O avesso das palavras do poema começou a fazer sentido. Há
pensamentos que só sobrevivem no silêncio. Há percepções que só se revelam
quando desistimos de nomeá-las.
O espelho, naquele instante, não era um objeto. Era uma
espécie de fronteira — não entre mim e o mundo, mas entre o que sei e o que
sinto. O que vejo e o que pressinto. Como se estivesse me oferecendo uma
travessia que não passa por passos, mas por entrega.
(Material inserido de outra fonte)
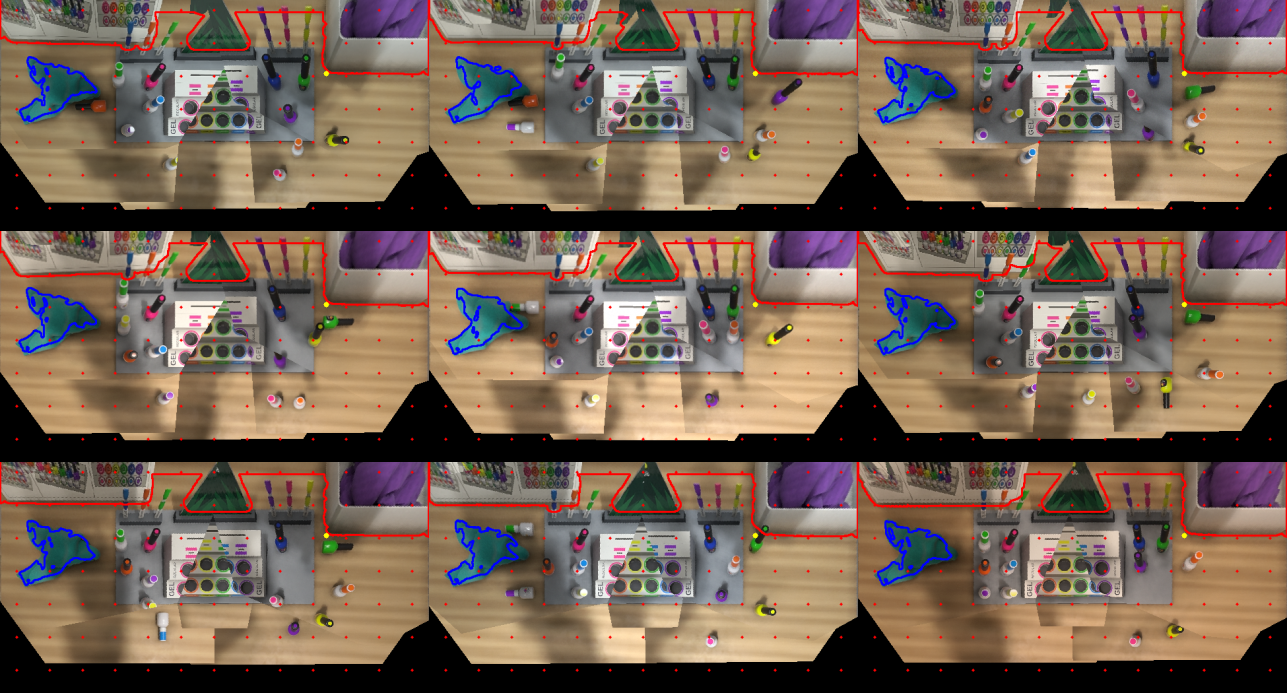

O poema termina dizendo: "Dois infinitos azuis se
atravessam". E fiquei pensando no que isso significa. O mar atravessa
o céu? O céu atravessa o mar? Ou ambos apenas se deixam ser atravessados pelo
olhar de quem contempla?
Talvez seja isso: infinitos só se encontram quando alguém os
testemunha.
E percebi, voltando a mim, que o espelho — aquele pequeno e
despretensioso retângulo pendurado na parede — era meu horizonte do dia. Meu
mar e meu céu. Não porque revelasse algo grandioso, mas porque me oferecia a
chance de ser espectador de mim mesmo, com a mesma delicadeza com que às vezes
observamos um pôr do sol.
Fechei os olhos por um instante. Ao abri-los, havia a mesma
imagem, mas já não era a mesma Pessoa. Alguma coisa muda quando conseguimos
olhar para nós como se fôssemos outro. Não um estranho — apenas um reflexo
inverso, um verso nos olhos.
No fim, saí de frente do espelho. A luz continuava ali. O
dia, ainda indeciso. E eu carregava a sensação de ter atravessado — ou sido
atravessada por — um desses azuis que se estendem além do que conseguimos
tocar.
A crônica termina aqui, mas o horizonte, esse, segue ali onde
sempre esteve: no exato lugar em que duas superfícies se olham, sabendo que
nunca se abraçarão — e mesmo assim, insistem em permanecer diante uma da outra.
Eu deveria me chamar Perplexo em Pessoa. Finjo,
nem minto. A luz que ilumina, no espelho ofusca. Só funciona na caverna.